FIG. 1 is a diagram showing the configuration of an electron beam annealing apparatus which is an embodiment of the present invention. FIG. 2 is a block diagram showing power supply switching according to an embodiment of the present invention. In the figure, 1 is an electron beam optical system, 2 is a wafer holder, 3 is an integrated circuit board (wafer), 4 is a computer, 5 is an irradiation position memory, 6 is a stage, 7 is an electron gun, 8 is a changeover switch, 9, 10 each indicates a power source.

Information on a region to be annealed by the electron beam annealing device is input in advance into the irradiation position memory 5 by the computer 4. The computer 4 controls the deflection of the electron beam and the movement of the wafer holder 2 and the stage 6 on which the wafer 3 is placed, and issues a signal to irradiate a constant current electron beam to a predetermined position on the wafer 3, turning the electron beam off and on. do.

Power supplies 9 and 10 input to the electron gun 7 are switched via the computer 4 by a switching SW 8. The power supply 9 is for outputting a low-current electron beam, and the power supply 10 is for outputting a high-current electron beam.
The wafer surface is irradiated with a low current electron beam excited by the input of the power supply 9 instructed by the computer 4 at a speed of 30 mm/sec) to preheat the surface to a desired surface temperature. Next, the power supply 10 is inputted by the changeover switch 8, and a high current (1 mA to 2 mA) electron beam is applied to the wafer 3, which is controlled by the computer 4.
The main annealing is performed by irradiating the upper predetermined position.

Since the pressure inside the apparatus is reduced and maintained in a vacuum, main annealing can be performed during preheating without rapid cooling.

The power supply P ₁ for preheating and the power supply P ₂ for main annealing are provided separately, and the input is made to the electron gun 7 of the electron beam optical system 1 by the changeover switch 8 controlled by the computer 4, so that the power supply P 2 for main annealing is extremely short ( Mutual switching is possible within several milliseconds). If it is necessary to maintain approximately the same surface temperature for a certain period of time, repeating high-speed scanning for preheating and normal scanning for main annealing in order can achieve the same effect as resistance heating with laser annealing. can.

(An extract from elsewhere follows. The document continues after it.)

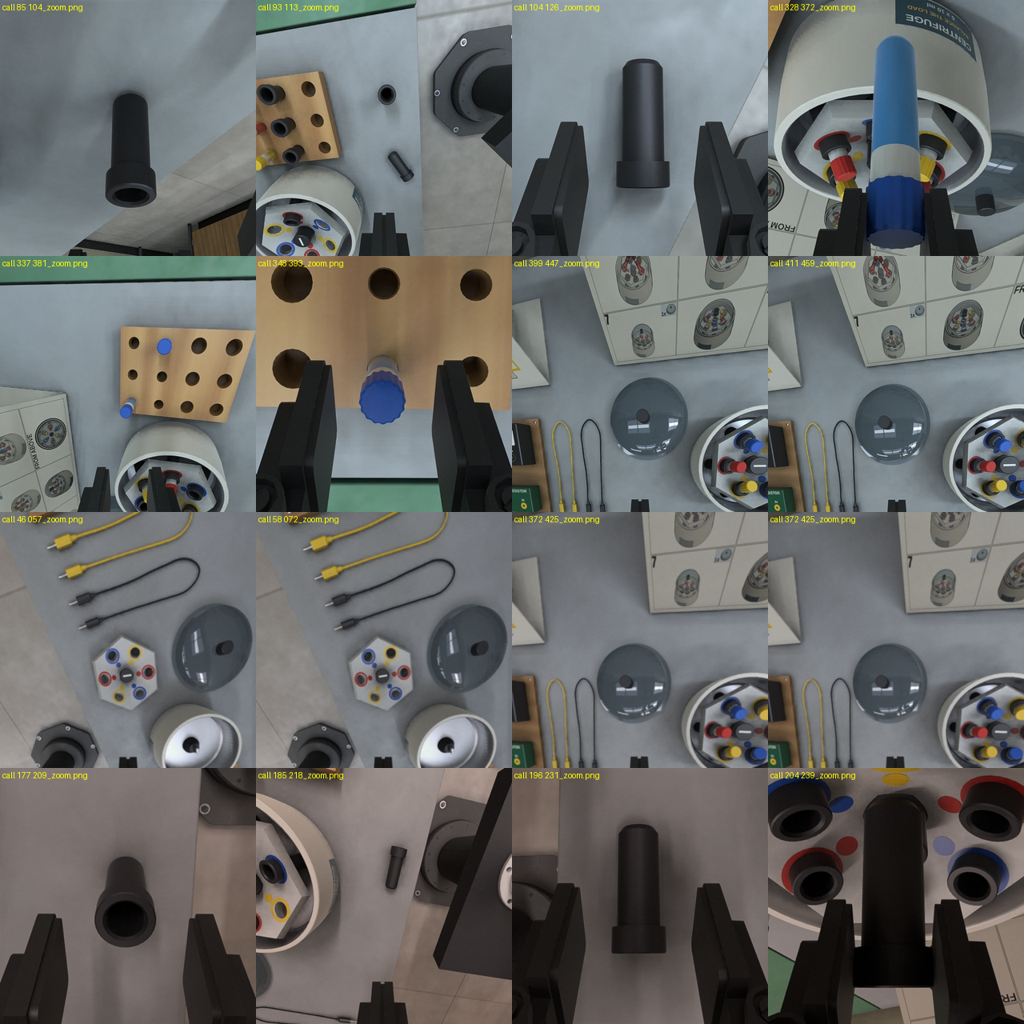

(g) Effects of the invention As explained in detail above, by using the electron beam annealing apparatus of the present invention, it is possible to increase the speed compared to the conventional laser annealing method, and there is an excellent effect in that the annealing region can be particularly controlled. .

[Brief explanation of drawings]

FIG. 1 is a block diagram showing an electron beam annealing apparatus according to an embodiment of the present invention, and FIG. 2 is a block diagram showing power supply switching according to an embodiment of the present invention. In the figure, 1 is an electron beam optical system, 2 is a wafer holder, 3 is a wafer, 4 is a computer, 5 is an irradiation position memory, 6 is a stage, 7 is an electron gun, 8 is a changeover switch, and 9 and 10 are power supplies. .

Claims (1)

[Claims] 1 Using an electron beam annealing device that can switch the magnitude of the beam current of the electron beam irradiated onto the sample, the sample is irradiated with an electron beam with a low beam current to preheat it, and then an electron beam with a high beam current is applied to the sample. An electron beam annealing method characterized by main heating by beam irradiation.